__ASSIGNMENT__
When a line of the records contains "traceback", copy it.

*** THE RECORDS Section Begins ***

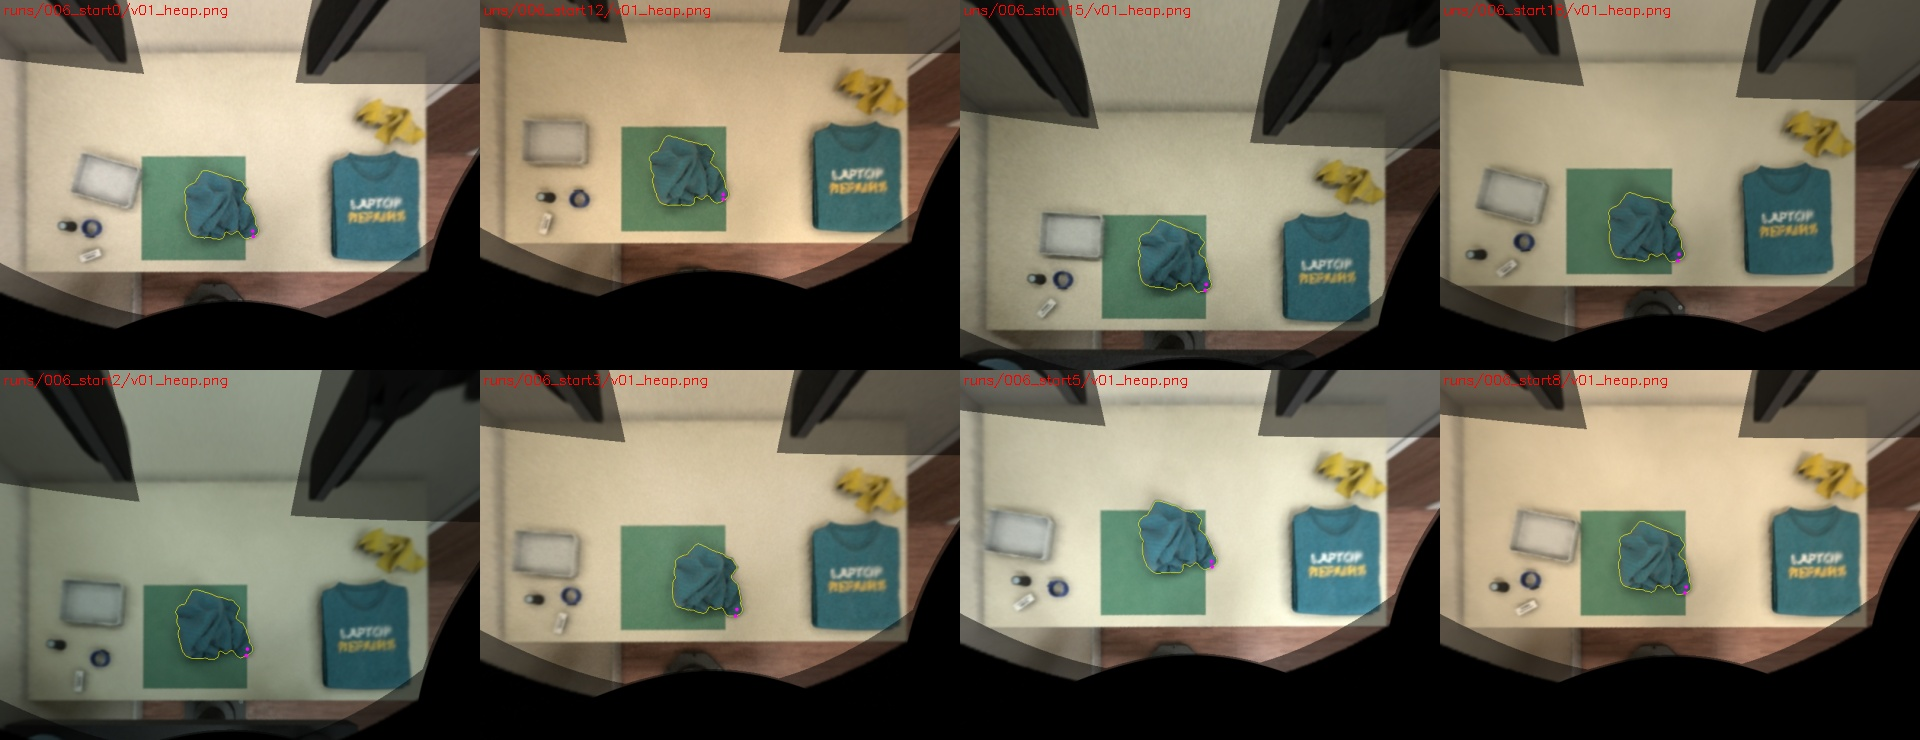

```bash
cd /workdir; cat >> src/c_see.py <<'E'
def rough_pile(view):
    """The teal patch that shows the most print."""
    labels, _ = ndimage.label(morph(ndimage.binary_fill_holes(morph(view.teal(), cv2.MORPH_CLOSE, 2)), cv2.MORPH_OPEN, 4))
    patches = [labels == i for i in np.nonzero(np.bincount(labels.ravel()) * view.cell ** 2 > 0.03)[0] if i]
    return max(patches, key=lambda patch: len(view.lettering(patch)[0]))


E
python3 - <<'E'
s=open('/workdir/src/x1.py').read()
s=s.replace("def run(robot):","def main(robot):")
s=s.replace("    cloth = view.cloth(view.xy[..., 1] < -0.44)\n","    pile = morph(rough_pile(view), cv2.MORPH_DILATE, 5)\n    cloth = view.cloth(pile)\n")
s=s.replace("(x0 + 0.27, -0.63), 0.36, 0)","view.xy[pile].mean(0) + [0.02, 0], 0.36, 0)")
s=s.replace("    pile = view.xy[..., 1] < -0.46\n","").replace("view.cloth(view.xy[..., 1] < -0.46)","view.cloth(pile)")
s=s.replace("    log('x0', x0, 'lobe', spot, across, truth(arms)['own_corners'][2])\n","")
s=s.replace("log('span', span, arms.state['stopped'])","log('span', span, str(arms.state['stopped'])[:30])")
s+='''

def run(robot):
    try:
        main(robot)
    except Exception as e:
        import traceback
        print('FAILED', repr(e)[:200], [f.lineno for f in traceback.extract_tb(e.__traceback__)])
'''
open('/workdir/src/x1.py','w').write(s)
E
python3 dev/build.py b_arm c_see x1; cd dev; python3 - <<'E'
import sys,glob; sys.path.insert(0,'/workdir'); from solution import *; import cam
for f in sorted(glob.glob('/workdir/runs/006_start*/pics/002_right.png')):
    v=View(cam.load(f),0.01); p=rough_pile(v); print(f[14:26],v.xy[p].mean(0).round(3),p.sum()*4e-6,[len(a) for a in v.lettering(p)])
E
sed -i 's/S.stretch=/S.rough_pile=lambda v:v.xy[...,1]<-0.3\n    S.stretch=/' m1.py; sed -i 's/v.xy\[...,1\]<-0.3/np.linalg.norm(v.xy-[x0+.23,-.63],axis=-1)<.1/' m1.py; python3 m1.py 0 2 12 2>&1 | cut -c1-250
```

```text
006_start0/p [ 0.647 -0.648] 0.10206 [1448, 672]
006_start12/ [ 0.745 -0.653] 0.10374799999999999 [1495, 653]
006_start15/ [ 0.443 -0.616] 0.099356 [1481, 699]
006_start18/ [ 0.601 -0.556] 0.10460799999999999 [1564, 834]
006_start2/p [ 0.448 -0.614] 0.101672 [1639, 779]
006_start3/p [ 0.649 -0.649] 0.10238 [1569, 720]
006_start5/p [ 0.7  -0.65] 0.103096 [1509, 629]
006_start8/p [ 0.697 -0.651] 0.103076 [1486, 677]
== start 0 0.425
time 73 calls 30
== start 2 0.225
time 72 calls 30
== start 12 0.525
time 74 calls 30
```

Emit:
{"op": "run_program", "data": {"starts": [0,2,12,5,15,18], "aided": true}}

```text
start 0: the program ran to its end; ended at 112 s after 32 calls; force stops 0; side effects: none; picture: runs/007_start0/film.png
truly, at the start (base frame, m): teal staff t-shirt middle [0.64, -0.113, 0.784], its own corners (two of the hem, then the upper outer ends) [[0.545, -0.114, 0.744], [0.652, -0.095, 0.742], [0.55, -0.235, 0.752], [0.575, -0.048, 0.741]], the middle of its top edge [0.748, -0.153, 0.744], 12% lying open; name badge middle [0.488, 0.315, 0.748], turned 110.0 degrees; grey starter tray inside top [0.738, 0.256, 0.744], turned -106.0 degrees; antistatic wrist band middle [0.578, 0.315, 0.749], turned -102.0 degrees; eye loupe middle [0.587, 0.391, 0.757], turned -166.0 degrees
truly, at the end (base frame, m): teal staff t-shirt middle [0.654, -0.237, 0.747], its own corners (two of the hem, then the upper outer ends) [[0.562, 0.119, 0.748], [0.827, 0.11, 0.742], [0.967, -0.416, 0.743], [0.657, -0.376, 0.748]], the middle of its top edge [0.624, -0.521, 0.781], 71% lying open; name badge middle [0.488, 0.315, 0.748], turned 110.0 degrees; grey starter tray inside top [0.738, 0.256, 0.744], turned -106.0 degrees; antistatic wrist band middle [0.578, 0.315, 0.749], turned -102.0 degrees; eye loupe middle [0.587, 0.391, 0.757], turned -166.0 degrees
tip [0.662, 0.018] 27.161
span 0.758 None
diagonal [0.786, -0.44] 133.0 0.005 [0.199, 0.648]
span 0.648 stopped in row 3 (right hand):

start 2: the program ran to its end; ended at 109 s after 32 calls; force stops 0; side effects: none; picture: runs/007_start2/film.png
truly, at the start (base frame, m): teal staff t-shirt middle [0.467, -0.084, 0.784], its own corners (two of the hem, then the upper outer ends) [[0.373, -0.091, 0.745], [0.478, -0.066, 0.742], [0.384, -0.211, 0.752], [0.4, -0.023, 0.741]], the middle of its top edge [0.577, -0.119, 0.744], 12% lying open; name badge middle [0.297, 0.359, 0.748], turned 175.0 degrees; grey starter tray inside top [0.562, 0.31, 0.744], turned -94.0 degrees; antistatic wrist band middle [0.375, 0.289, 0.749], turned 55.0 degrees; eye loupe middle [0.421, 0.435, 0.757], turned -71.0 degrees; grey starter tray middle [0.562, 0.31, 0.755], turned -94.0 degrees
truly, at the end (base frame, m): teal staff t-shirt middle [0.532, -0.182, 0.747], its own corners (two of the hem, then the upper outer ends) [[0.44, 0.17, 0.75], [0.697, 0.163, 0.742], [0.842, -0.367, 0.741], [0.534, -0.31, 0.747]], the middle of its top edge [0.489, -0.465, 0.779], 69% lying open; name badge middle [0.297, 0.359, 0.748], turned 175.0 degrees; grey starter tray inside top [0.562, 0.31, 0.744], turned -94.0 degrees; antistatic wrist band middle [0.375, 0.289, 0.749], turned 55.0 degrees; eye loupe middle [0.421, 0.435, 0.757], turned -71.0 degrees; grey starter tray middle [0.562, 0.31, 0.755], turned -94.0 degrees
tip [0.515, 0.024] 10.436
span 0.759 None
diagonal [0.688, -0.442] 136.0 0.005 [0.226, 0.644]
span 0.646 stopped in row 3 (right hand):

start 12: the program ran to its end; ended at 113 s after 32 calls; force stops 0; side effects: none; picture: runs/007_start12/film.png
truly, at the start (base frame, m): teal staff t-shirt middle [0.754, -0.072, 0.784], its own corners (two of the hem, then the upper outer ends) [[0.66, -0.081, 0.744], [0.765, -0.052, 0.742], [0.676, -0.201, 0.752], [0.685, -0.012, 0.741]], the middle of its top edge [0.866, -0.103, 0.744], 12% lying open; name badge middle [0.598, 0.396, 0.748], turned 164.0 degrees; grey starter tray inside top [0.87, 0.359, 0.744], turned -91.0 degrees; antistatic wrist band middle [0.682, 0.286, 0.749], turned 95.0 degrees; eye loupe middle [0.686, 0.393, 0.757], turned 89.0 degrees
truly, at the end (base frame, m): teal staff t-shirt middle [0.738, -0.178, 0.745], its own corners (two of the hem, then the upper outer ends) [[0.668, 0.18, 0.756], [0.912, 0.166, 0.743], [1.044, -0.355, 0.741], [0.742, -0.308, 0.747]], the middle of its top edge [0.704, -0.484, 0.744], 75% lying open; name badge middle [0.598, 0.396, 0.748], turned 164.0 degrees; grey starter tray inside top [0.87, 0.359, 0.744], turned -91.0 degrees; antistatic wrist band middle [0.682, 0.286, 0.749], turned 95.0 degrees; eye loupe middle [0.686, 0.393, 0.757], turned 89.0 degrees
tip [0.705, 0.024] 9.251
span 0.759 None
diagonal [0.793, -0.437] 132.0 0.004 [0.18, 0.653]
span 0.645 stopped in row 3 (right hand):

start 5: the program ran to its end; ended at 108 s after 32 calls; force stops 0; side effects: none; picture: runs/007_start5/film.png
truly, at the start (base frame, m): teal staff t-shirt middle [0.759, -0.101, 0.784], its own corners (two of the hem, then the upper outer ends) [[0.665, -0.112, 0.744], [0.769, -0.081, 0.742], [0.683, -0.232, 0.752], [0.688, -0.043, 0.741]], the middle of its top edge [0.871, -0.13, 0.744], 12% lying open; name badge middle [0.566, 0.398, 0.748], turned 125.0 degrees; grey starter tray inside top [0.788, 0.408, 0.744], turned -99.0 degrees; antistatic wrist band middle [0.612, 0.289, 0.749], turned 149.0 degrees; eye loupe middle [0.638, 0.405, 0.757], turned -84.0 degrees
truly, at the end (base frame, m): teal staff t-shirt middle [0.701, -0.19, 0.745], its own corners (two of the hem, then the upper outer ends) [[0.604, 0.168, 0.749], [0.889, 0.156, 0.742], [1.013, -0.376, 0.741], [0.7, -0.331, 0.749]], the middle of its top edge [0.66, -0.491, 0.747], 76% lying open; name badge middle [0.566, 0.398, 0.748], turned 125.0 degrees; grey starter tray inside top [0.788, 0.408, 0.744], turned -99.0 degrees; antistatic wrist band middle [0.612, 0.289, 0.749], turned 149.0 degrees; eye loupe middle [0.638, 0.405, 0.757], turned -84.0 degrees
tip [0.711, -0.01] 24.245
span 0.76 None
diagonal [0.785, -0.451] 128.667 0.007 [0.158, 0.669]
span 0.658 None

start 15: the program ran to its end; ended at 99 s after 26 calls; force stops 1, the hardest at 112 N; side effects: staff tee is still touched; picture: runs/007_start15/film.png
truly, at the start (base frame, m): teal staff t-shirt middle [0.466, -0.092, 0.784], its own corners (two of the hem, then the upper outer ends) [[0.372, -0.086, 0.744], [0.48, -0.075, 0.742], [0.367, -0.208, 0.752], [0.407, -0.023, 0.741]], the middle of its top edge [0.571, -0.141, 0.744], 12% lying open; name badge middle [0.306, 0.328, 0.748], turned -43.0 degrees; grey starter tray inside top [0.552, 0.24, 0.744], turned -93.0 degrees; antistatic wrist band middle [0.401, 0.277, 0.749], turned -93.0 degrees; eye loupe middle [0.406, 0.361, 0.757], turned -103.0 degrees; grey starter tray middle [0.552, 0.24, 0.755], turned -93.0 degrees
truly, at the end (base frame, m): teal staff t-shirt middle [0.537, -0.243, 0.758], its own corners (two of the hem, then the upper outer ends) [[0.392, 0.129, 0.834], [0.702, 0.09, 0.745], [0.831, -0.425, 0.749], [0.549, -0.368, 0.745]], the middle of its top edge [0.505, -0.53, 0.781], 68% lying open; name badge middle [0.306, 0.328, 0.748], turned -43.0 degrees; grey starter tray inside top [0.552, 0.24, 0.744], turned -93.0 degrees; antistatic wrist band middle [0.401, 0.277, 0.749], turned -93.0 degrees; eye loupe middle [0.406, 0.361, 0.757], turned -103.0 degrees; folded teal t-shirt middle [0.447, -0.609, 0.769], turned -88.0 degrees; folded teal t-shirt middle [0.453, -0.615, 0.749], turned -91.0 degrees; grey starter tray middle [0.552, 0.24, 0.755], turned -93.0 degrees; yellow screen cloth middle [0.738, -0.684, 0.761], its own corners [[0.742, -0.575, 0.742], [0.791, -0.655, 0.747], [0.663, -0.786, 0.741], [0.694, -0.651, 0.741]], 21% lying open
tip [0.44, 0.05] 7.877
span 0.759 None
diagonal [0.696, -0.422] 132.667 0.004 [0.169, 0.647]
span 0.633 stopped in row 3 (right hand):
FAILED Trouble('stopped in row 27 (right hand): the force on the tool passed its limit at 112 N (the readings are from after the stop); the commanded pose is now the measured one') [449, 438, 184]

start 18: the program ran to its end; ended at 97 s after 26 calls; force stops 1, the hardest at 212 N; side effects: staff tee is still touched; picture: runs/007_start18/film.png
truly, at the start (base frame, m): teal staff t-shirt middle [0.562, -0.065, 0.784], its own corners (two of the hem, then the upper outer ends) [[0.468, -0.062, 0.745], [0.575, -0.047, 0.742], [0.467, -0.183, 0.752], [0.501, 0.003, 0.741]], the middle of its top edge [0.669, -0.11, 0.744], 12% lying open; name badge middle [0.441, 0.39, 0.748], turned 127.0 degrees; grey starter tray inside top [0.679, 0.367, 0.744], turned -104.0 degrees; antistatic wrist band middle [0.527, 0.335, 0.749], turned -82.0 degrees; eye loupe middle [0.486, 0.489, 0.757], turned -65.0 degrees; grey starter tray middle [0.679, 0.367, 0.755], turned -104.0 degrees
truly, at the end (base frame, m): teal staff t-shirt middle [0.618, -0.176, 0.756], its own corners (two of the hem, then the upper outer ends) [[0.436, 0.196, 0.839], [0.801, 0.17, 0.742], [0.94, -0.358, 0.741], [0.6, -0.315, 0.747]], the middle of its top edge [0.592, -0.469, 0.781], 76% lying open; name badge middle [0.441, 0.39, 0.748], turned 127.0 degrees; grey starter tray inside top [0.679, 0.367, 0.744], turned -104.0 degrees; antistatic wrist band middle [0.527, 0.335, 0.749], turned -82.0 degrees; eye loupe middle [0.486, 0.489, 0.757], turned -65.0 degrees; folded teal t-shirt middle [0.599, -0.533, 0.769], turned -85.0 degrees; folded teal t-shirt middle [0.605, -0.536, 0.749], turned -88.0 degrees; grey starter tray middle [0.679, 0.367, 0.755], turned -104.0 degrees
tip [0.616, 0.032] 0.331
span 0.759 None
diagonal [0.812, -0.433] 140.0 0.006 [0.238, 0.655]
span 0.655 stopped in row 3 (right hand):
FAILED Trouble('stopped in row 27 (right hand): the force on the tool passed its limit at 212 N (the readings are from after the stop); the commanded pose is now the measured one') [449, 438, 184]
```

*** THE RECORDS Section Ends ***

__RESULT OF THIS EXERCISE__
        import traceback
        print('FAILED', repr(e)[:200], [f.lineno for f in traceback.extract_tb(e.__traceback__)])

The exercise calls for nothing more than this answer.